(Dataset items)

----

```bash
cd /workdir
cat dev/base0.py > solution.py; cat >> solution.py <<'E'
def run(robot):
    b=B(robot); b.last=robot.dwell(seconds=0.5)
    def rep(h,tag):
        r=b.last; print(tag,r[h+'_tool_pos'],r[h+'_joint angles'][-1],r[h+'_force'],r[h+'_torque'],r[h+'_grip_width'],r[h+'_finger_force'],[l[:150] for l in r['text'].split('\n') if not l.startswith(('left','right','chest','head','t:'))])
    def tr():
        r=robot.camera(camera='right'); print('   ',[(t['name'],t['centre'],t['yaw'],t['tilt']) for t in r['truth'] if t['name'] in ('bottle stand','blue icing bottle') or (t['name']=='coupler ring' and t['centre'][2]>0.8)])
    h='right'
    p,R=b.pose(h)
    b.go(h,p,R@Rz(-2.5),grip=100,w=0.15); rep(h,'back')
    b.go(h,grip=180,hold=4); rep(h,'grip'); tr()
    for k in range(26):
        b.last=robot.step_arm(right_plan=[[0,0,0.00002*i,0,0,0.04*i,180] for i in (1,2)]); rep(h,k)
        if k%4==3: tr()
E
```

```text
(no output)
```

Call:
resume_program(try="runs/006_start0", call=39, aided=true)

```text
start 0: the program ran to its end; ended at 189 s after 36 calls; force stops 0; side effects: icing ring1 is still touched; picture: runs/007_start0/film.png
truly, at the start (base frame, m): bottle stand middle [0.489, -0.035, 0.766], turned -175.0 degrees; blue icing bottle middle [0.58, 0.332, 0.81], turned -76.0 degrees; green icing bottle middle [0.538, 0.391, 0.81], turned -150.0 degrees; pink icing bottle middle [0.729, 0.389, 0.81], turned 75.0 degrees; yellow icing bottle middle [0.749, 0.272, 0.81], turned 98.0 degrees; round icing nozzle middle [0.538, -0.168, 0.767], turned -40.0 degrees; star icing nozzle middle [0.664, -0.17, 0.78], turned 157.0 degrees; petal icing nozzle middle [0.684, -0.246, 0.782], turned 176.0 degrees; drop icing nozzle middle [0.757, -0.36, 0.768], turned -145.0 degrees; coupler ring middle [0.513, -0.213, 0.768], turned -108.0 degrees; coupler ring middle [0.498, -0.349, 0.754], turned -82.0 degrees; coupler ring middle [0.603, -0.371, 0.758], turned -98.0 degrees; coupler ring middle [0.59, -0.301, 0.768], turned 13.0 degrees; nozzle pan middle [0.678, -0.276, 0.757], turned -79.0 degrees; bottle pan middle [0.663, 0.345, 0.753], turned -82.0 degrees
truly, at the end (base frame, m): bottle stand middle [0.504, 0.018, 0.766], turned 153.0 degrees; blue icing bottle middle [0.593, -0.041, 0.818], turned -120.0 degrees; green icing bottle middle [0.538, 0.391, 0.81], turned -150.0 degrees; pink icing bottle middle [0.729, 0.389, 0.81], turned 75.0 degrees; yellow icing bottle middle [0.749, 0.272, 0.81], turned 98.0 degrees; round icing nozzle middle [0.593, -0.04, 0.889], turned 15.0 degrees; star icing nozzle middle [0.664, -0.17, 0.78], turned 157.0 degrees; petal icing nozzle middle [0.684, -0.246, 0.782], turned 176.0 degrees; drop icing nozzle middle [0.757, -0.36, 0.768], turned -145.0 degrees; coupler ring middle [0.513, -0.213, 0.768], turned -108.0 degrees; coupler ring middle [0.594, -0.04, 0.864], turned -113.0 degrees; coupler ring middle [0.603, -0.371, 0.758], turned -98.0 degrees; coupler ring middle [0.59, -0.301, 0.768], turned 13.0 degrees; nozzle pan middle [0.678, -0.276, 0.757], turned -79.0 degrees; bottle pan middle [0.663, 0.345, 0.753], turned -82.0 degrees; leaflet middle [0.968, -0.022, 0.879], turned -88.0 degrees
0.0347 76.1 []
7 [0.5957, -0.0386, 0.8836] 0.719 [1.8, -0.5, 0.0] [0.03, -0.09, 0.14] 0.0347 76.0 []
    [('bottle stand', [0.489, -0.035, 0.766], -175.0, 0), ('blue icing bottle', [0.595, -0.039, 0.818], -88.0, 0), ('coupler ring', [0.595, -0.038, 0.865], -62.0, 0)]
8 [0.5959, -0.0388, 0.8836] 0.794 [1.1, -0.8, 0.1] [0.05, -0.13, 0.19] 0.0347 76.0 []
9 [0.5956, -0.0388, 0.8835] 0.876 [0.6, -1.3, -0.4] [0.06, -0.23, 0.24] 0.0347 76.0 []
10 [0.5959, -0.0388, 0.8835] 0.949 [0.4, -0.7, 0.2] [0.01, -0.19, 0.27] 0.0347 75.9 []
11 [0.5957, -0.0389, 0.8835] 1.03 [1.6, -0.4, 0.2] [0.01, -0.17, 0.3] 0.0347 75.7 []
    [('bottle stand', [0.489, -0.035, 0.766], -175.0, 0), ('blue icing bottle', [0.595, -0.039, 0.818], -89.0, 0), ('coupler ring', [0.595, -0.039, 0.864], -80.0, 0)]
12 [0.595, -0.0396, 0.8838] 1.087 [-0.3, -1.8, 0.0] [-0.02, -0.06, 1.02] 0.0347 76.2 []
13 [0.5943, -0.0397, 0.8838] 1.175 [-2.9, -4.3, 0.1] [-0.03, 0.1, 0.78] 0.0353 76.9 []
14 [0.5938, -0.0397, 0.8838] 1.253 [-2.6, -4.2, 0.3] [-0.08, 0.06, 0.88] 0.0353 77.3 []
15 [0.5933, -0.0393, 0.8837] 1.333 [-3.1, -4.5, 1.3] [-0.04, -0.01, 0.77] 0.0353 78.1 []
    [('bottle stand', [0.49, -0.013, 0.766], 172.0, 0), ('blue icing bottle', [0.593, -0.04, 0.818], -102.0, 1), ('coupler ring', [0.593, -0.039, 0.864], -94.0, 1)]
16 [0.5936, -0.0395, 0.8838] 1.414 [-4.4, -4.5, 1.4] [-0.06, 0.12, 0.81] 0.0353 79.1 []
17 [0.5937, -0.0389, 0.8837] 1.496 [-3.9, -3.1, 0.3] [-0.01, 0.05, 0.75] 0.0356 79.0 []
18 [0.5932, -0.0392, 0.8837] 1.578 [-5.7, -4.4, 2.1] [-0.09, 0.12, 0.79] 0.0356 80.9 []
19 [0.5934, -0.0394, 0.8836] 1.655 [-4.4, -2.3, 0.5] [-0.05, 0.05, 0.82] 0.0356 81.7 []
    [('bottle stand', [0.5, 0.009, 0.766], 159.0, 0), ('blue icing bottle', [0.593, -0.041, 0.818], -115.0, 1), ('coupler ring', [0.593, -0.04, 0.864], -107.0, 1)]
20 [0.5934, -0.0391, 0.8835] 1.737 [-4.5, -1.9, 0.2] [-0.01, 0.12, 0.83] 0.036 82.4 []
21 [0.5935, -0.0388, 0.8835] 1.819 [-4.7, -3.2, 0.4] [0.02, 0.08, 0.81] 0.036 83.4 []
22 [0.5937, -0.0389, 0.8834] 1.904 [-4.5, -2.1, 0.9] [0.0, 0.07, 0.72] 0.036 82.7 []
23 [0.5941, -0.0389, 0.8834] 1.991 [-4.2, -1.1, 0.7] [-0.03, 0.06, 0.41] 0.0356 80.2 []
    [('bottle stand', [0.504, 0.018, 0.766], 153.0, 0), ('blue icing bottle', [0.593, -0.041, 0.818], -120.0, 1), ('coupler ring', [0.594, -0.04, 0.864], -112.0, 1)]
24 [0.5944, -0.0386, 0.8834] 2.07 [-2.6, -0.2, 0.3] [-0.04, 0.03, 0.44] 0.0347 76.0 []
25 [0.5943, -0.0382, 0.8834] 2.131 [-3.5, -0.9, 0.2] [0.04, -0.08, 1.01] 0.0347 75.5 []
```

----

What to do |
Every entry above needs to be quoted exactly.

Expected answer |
```bash
cd /workdir
cat dev/base0.py > solution.py; cat >> solution.py <<'E'
def run(robot):
    b=B(robot); b.last=robot.dwell(seconds=0.5)
    def rep(h,tag):
        r=b.last; print(tag,r[h+'_tool_pos'],r[h+'_joint angles'][-1],r[h+'_force'],r[h+'_torque'],r[h+'_grip_width'],r[h+'_finger_force'],[l[:150] for l in r['text'].split('\n') if not l.startswith(('left','right','chest','head','t:'))])
    def tr():
        r=robot.camera(camera='right'); print('   ',[(t['name'],t['centre'],t['yaw'],t['tilt']) for t in r['truth'] if t['name'] in ('bottle stand','blue icing bottle') or (t['name']=='coupler ring' and t['centre'][2]>0.8)])
    h='right'
    p,R=b.pose(h)
    b.go(h,p,R@Rz(-2.5),grip=100,w=0.15); rep(h,'back')
    b.go(h,grip=180,hold=4); rep(h,'grip'); tr()
    for k in range(26):
        b.last=robot.step_arm(right_plan=[[0,0,0.00002*i,0,0,0.04*i,180] for i in (1,2)]); rep(h,k)
        if k%4==3: tr()
E
```

```text
(no output)
```

Call:
resume_program(try="runs/006_start0", call=39, aided=true)

```text
start 0: the program ran to its end; ended at 189 s after 36 calls; force stops 0; side effects: icing ring1 is still touched; picture: runs/007_start0/film.png
truly, at the start (base frame, m): bottle stand middle [0.489, -0.035, 0.766], turned -175.0 degrees; blue icing bottle middle [0.58, 0.332, 0.81], turned -76.0 degrees; green icing bottle middle [0.538, 0.391, 0.81], turned -150.0 degrees; pink icing bottle middle [0.729, 0.389, 0.81], turned 75.0 degrees; yellow icing bottle middle [0.749, 0.272, 0.81], turned 98.0 degrees; round icing nozzle middle [0.538, -0.168, 0.767], turned -40.0 degrees; star icing nozzle middle [0.664, -0.17, 0.78], turned 157.0 degrees; petal icing nozzle middle [0.684, -0.246, 0.782], turned 176.0 degrees; drop icing nozzle middle [0.757, -0.36, 0.768], turned -145.0 degrees; coupler ring middle [0.513, -0.213, 0.768], turned -108.0 degrees; coupler ring middle [0.498, -0.349, 0.754], turned -82.0 degrees; coupler ring middle [0.603, -0.371, 0.758], turned -98.0 degrees; coupler ring middle [0.59, -0.301, 0.768], turned 13.0 degrees; nozzle pan middle [0.678, -0.276, 0.757], turned -79.0 degrees; bottle pan middle [0.663, 0.345, 0.753], turned -82.0 degrees
truly, at the end (base frame, m): bottle stand middle [0.504, 0.018, 0.766], turned 153.0 degrees; blue icing bottle middle [0.593, -0.041, 0.818], turned -120.0 degrees; green icing bottle middle [0.538, 0.391, 0.81], turned -150.0 degrees; pink icing bottle middle [0.729, 0.389, 0.81], turned 75.0 degrees; yellow icing bottle middle [0.749, 0.272, 0.81], turned 98.0 degrees; round icing nozzle middle [0.593, -0.04, 0.889], turned 15.0 degrees; star icing nozzle middle [0.664, -0.17, 0.78], turned 157.0 degrees; petal icing nozzle middle [0.684, -0.246, 0.782], turned 176.0 degrees; drop icing nozzle middle [0.757, -0.36, 0.768], turned -145.0 degrees; coupler ring middle [0.513, -0.213, 0.768], turned -108.0 degrees; coupler ring middle [0.594, -0.04, 0.864], turned -113.0 degrees; coupler ring middle [0.603, -0.371, 0.758], turned -98.0 degrees; coupler ring middle [0.59, -0.301, 0.768], turned 13.0 degrees; nozzle pan middle [0.678, -0.276, 0.757], turned -79.0 degrees; bottle pan middle [0.663, 0.345, 0.753], turned -82.0 degrees; leaflet middle [0.968, -0.022, 0.879], turned -88.0 degrees
0.0347 76.1 []
7 [0.5957, -0.0386, 0.8836] 0.719 [1.8, -0.5, 0.0] [0.03, -0.09, 0.14] 0.0347 76.0 []
    [('bottle stand', [0.489, -0.035, 0.766], -175.0, 0), ('blue icing bottle', [0.595, -0.039, 0.818], -88.0, 0), ('coupler ring', [0.595, -0.038, 0.865], -62.0, 0)]
8 [0.5959, -0.0388, 0.8836] 0.794 [1.1, -0.8, 0.1] [0.05, -0.13, 0.19] 0.0347 76.0 []
9 [0.5956, -0.0388, 0.8835] 0.876 [0.6, -1.3, -0.4] [0.06, -0.23, 0.24] 0.0347 76.0 []
10 [0.5959, -0.0388, 0.8835] 0.949 [0.4, -0.7, 0.2] [0.01, -0.19, 0.27] 0.0347 75.9 []
11 [0.5957, -0.0389, 0.8835] 1.03 [1.6, -0.4, 0.2] [0.01, -0.17, 0.3] 0.0347 75.7 []
    [('bottle stand', [0.489, -0.035, 0.766], -175.0, 0), ('blue icing bottle', [0.595, -0.039, 0.818], -89.0, 0), ('coupler ring', [0.595, -0.039, 0.864], -80.0, 0)]
12 [0.595, -0.0396, 0.8838] 1.087 [-0.3, -1.8, 0.0] [-0.02, -0.06, 1.02] 0.0347 76.2 []
13 [0.5943, -0.0397, 0.8838] 1.175 [-2.9, -4.3, 0.1] [-0.03, 0.1, 0.78] 0.0353 76.9 []
14 [0.5938, -0.0397, 0.8838] 1.253 [-2.6, -4.2, 0.3] [-0.08, 0.06, 0.88] 0.0353 77.3 []
15 [0.5933, -0.0393, 0.8837] 1.333 [-3.1, -4.5, 1.3] [-0.04, -0.01, 0.77] 0.0353 78.1 []
    [('bottle stand', [0.49, -0.013, 0.766], 172.0, 0), ('blue icing bottle', [0.593, -0.04, 0.818], -102.0, 1), ('coupler ring', [0.593, -0.039, 0.864], -94.0, 1)]
16 [0.5936, -0.0395, 0.8838] 1.414 [-4.4, -4.5, 1.4] [-0.06, 0.12, 0.81] 0.0353 79.1 []
17 [0.5937, -0.0389, 0.8837] 1.496 [-3.9, -3.1, 0.3] [-0.01, 0.05, 0.75] 0.0356 79.0 []
18 [0.5932, -0.0392, 0.8837] 1.578 [-5.7, -4.4, 2.1] [-0.09, 0.12, 0.79] 0.0356 80.9 []
19 [0.5934, -0.0394, 0.8836] 1.655 [-4.4, -2.3, 0.5] [-0.05, 0.05, 0.82] 0.0356 81.7 []
    [('bottle stand', [0.5, 0.009, 0.766], 159.0, 0), ('blue icing bottle', [0.593, -0.041, 0.818], -115.0, 1), ('coupler ring', [0.593, -0.04, 0.864], -107.0, 1)]
20 [0.5934, -0.0391, 0.8835] 1.737 [-4.5, -1.9, 0.2] [-0.01, 0.12, 0.83] 0.036 82.4 []
21 [0.5935, -0.0388, 0.8835] 1.819 [-4.7, -3.2, 0.4] [0.02, 0.08, 0.81] 0.036 83.4 []
22 [0.5937, -0.0389, 0.8834] 1.904 [-4.5, -2.1, 0.9] [0.0, 0.07, 0.72] 0.036 82.7 []
23 [0.5941, -0.0389, 0.8834] 1.991 [-4.2, -1.1, 0.7] [-0.03, 0.06, 0.41] 0.0356 80.2 []
    [('bottle stand', [0.504, 0.018, 0.766], 153.0, 0), ('blue icing bottle', [0.593, -0.041, 0.818], -120.0, 1), ('coupler ring', [0.594, -0.04, 0.864], -112.0, 1)]
24 [0.5944, -0.0386, 0.8834] 2.07 [-2.6, -0.2, 0.3] [-0.04, 0.03, 0.44] 0.0347 76.0 []
25 [0.5943, -0.0382, 0.8834] 2.131 [-3.5, -0.9, 0.2] [0.04, -0.08, 1.01] 0.0347 75.5 []
```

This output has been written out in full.